На главном дворцовом дворе стояли повозки с запряжёнными в них лошадьми, сновали слуги, тащившие поклажу графини Розамунды. Всем распоряжалась сама графиня, поскольку все её немцы-слуги давно были спроважены Всеволодом Ярославичем из Киева во Владимир. С Кунигундой и её матерью остались лишь четыре немки-служанки.
Коснячко дал в сопровождение своих челядинцев и дружинников, чтобы те помогли знатным немкам невредимыми добраться до Владимира, откуда в дальнейший путь их должен был проводить Давыд Игоревич. Розамунда должна была передать владимирскому князю послание от Коснячко со всеми необходимыми указаниями.
Проводить Кунигунду в дальнюю дорогу пришли Ода и Янка. Пришёл и Олег.

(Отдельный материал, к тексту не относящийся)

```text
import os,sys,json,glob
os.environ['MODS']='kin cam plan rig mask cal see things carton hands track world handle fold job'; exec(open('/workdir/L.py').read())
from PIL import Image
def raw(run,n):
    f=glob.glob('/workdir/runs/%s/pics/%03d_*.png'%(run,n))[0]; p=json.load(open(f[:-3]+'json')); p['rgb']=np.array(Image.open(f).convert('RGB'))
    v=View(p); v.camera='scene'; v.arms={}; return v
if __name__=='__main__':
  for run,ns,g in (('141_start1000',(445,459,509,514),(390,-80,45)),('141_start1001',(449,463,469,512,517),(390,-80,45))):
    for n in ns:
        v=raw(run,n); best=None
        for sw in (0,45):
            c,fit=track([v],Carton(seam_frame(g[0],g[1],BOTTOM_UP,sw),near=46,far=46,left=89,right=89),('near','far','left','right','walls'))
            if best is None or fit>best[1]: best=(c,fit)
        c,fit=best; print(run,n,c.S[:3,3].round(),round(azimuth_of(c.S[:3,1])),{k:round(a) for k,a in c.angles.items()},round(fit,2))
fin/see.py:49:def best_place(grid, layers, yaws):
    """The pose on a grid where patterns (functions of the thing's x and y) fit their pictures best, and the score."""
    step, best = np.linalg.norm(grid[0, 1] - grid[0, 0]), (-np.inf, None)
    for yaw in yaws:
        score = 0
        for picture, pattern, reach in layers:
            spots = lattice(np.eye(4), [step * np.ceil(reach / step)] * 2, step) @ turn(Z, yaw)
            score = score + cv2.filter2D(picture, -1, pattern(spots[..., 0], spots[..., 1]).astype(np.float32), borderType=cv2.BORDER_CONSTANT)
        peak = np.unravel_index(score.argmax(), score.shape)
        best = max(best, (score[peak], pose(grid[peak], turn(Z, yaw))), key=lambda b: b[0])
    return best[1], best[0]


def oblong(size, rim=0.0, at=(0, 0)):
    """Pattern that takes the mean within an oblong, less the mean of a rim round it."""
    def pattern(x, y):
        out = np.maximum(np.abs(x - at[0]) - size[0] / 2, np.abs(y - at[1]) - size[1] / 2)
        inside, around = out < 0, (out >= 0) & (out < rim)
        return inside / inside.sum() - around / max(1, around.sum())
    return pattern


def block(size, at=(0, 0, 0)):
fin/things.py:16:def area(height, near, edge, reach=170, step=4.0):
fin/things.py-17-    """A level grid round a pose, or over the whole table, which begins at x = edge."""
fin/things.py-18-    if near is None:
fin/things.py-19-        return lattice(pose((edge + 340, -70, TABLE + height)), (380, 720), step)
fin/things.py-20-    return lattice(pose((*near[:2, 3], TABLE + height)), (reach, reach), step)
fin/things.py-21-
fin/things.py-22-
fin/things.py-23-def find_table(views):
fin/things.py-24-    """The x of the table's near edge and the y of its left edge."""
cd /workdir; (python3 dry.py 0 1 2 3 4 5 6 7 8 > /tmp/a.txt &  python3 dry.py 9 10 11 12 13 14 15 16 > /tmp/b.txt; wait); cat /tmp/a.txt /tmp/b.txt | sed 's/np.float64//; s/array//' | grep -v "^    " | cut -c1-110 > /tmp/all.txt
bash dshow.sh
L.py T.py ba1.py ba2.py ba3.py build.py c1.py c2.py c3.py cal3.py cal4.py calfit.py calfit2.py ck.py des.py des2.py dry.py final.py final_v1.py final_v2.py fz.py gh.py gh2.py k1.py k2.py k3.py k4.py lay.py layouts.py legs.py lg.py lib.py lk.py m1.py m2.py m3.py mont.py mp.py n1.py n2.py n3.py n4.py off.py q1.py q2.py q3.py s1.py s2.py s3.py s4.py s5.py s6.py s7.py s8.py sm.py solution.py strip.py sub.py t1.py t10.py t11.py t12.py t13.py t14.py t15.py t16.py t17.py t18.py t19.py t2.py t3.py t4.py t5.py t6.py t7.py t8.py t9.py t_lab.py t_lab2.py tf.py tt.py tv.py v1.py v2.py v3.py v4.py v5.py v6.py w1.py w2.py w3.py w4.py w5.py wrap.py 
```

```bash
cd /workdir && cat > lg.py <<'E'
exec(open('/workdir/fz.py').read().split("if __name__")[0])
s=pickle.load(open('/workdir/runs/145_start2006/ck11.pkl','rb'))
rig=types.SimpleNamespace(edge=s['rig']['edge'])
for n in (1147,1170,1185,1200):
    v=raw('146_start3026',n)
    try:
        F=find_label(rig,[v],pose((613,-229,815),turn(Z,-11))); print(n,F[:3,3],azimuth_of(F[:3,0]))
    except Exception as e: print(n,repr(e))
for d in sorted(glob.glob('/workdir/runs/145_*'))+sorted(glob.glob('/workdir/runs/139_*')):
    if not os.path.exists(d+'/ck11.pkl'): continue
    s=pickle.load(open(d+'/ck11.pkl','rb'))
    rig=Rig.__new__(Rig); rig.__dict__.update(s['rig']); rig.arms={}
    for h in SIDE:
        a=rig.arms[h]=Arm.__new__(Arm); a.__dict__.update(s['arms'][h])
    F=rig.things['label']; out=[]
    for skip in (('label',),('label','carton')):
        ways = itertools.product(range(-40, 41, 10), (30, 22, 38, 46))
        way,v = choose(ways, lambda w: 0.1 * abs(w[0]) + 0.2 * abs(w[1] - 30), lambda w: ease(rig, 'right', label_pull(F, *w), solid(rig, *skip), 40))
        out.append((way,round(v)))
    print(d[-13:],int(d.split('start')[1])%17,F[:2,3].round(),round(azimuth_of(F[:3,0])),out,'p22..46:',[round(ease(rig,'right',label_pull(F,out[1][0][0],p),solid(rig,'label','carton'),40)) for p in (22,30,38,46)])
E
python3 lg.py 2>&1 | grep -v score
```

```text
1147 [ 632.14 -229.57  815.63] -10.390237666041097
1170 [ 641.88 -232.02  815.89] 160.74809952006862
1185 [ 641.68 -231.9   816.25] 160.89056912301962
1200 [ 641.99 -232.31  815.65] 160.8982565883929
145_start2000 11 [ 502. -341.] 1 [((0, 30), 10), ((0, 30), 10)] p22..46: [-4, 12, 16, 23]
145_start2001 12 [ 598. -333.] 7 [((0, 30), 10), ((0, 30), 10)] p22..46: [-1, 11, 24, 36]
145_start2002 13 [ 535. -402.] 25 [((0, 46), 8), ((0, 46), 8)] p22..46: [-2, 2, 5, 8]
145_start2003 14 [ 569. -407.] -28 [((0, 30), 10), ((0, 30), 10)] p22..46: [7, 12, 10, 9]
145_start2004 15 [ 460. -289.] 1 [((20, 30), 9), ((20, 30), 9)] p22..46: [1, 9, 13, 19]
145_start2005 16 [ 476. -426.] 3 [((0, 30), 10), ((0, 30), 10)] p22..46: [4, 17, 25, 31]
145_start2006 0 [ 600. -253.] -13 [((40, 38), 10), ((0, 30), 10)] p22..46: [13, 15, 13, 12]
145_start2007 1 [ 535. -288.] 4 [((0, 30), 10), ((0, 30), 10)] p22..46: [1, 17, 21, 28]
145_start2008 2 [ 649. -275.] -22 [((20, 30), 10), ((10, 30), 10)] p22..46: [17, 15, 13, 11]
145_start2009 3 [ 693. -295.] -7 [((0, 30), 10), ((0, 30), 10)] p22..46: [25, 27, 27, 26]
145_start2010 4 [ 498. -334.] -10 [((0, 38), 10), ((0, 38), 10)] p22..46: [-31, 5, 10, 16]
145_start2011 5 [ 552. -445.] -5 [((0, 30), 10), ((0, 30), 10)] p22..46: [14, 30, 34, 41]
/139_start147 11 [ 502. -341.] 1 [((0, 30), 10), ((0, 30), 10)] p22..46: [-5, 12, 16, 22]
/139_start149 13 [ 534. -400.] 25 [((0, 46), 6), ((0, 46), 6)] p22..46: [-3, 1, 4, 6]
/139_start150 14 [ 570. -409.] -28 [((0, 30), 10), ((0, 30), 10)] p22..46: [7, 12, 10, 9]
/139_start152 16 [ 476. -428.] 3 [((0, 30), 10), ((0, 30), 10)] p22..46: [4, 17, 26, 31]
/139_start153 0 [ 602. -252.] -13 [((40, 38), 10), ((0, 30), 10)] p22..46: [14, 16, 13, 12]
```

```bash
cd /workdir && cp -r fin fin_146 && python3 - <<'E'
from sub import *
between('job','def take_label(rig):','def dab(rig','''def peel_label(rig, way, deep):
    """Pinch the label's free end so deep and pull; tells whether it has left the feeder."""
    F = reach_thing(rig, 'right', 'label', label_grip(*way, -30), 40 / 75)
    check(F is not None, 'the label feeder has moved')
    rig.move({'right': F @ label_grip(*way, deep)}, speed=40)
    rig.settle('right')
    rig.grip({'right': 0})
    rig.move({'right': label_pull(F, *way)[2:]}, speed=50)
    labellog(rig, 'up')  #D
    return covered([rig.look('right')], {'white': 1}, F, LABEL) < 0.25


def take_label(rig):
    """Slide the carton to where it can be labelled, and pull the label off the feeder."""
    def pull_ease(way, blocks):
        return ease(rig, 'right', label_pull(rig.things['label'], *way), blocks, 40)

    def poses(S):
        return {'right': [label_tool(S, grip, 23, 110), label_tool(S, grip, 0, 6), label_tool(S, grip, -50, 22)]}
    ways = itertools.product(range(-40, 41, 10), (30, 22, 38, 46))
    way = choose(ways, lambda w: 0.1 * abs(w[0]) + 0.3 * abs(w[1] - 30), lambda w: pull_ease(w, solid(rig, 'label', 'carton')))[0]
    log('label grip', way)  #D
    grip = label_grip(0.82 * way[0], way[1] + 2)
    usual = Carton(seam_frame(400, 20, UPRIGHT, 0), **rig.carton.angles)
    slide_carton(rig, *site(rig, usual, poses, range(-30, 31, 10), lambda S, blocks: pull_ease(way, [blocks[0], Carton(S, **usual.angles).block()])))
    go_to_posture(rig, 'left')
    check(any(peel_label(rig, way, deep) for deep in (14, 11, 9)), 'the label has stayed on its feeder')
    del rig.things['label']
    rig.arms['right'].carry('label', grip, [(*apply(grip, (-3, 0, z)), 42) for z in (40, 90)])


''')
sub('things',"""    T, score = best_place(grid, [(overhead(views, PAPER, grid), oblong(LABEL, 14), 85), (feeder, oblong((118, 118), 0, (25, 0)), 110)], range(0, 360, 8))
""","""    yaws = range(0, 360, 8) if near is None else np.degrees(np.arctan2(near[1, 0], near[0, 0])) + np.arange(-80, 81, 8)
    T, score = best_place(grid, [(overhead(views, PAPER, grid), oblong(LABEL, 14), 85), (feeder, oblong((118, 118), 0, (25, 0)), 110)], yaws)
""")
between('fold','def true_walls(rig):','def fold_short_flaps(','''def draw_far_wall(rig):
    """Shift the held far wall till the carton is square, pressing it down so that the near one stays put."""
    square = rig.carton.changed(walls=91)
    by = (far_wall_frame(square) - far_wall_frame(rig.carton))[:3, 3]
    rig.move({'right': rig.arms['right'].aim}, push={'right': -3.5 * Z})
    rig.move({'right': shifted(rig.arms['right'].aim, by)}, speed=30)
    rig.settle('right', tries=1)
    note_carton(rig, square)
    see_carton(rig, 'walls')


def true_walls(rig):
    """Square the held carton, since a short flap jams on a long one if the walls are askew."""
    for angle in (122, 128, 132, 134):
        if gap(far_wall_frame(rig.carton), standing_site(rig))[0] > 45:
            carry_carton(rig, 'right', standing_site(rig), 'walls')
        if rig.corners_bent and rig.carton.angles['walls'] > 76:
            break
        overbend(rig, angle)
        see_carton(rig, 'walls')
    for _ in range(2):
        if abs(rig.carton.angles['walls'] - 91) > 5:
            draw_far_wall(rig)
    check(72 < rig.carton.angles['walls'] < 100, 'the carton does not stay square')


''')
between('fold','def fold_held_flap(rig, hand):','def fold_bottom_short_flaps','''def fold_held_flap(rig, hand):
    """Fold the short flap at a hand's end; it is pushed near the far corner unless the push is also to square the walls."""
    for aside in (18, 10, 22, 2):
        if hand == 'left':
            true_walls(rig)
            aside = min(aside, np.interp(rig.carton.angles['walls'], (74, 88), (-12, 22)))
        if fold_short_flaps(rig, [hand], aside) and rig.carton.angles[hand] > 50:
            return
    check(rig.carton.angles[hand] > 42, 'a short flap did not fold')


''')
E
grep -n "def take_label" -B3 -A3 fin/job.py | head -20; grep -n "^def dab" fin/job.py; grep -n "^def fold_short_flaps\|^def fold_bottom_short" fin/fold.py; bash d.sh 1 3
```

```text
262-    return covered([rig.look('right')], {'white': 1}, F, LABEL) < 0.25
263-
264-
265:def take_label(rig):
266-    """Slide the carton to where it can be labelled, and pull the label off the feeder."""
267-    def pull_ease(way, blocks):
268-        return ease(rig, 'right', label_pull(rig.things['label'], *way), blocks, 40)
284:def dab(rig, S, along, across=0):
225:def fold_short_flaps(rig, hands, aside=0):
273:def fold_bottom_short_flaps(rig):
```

Двух своих сыновей от Ярополка Изяславича Кунигунда была вынуждена оставить на Руси. Ей было дозволено взять с собой лишь маленькую дочь, которая родилась в год смерти отца.
Попрощаться с Кунигундой Ода пришла не одна, а с девятнадцатилетней Евдокией, дочерью покойного Изяслава Ярославича, и ещё с одной девушкой по имени Хильда, которая выглядела года на два моложе Евдокии.
Представляя Олегу девушек, Ода назвала Хильду своей дочерью, пояснив при этом, что она появилась на свет в Германии в год, когда Святослав Ярославич стал великим киевским князем.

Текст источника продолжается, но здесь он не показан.